Торса негромко пропела:

– Дама выпила вина, стала баба пьяная.

И Моорна невольно улыбнулась. Торса ещё раз осмотрела практически опустевший стол и поглядела на часы.

– Точно уложились. Сейчас за мной приедут. Отец дал мне на сегодня машину с шофёром, чтобы я, – она подмигнула, – оторвалась на полную катушку. Так что…

– Я уберу, уберу, – заторопилась Моорна.

– Успеешь, – отмахнулась Торса. – А я пойду. Не хочу ему показывать твою дверь. На всякий случай.

Они вытащили наполовину опустевшую коробку в прихожую.

– Помочь? – предложила Моорна.

– Вниз всегда легче, чем наверх, – усмехнулась Торса, надевая шубу. – И тебя я тоже не хочу ему показывать. И тоже на всякий случай.

– Да, – кивнула Моорна. – Случаи бывают разные.

– Вот именно. Ты своего, конечно, жди. Огонь милостив. А про брата помни. Я редко ошибаюсь.

– Спасибо, – искренне поблагодарила Моорна.

Они ещё раз обнялись, и за Торсой захлопнулась дверь. Моорна вздохнула, готовясь к самому неприятному: уборке и мытью посуды.

* * *

Аргат.

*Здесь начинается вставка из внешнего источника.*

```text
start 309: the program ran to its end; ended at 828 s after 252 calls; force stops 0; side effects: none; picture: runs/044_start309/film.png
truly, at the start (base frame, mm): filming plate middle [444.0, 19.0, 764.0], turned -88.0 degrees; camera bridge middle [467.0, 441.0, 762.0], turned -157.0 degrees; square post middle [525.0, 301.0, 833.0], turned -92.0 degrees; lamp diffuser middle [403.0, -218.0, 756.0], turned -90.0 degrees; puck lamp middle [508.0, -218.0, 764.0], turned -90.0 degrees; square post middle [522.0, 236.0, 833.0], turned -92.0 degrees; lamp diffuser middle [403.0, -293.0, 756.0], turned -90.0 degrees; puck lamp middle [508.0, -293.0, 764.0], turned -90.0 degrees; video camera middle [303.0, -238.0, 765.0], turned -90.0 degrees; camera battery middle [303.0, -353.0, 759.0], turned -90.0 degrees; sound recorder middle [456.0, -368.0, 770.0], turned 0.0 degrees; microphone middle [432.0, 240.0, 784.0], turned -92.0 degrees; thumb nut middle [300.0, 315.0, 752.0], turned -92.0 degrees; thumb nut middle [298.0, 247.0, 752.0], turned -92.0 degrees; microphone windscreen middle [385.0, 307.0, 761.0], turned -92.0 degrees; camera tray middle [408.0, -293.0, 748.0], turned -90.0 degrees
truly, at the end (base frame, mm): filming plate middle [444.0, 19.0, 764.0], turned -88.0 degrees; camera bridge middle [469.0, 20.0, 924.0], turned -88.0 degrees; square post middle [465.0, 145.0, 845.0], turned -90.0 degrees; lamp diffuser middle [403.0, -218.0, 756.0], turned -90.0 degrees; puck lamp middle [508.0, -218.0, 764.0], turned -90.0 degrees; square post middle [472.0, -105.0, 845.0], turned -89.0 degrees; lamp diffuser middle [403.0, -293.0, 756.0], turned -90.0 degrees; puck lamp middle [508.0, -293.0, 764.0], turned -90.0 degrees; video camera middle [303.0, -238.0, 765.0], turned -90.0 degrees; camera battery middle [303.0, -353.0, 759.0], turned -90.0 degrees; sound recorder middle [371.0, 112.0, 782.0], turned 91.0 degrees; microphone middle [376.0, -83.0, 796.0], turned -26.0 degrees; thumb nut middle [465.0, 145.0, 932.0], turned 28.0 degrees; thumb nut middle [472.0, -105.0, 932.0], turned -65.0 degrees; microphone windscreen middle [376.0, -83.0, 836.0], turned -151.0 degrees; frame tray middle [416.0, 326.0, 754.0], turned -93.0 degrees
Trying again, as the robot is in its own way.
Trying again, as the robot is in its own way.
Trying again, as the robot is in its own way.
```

Ведомство Учёта Несамоостоятельного Контингента

572 год

Весна

8 декада

Громоздкую бюрократическую машину очень трудно, фактически невозможно остановить. Именно из-за её громоздкости, когда каждое колесо вращается со своей скоростью и в своём направлении, торможение приводит к разрушению. А вот плавными мелкими поворотами руля можно придать всему движению новую перспективу. Ненужное на новом пути само отвалится незаметно для остальных колёс, колёсиков, болтиков и винтиков. Правда, скрежета, шума и содроганий всё равно будет очень много.

И начинается всё с мелких малозначащих – на первый взгляд – бумажек. Придёт бумажка, её примут, подпишут: «к исполнению» – и спустят на следующий уровень. Там примут, на её основе напишут несколько следующих бумажек, и они пойдут дальше по извилистым коридорам и картотекам.

И каждая бумажка вызывает волну вполне обоснованного брюзжания и негодования. Ведь не по делу, а так – буквоедство. В полном смысле этого слова.

Где-то «наверху» что-то кому-то – только без имён и званий! – засвербит, и, пожалуйста: это же с ума сойти, какая работа.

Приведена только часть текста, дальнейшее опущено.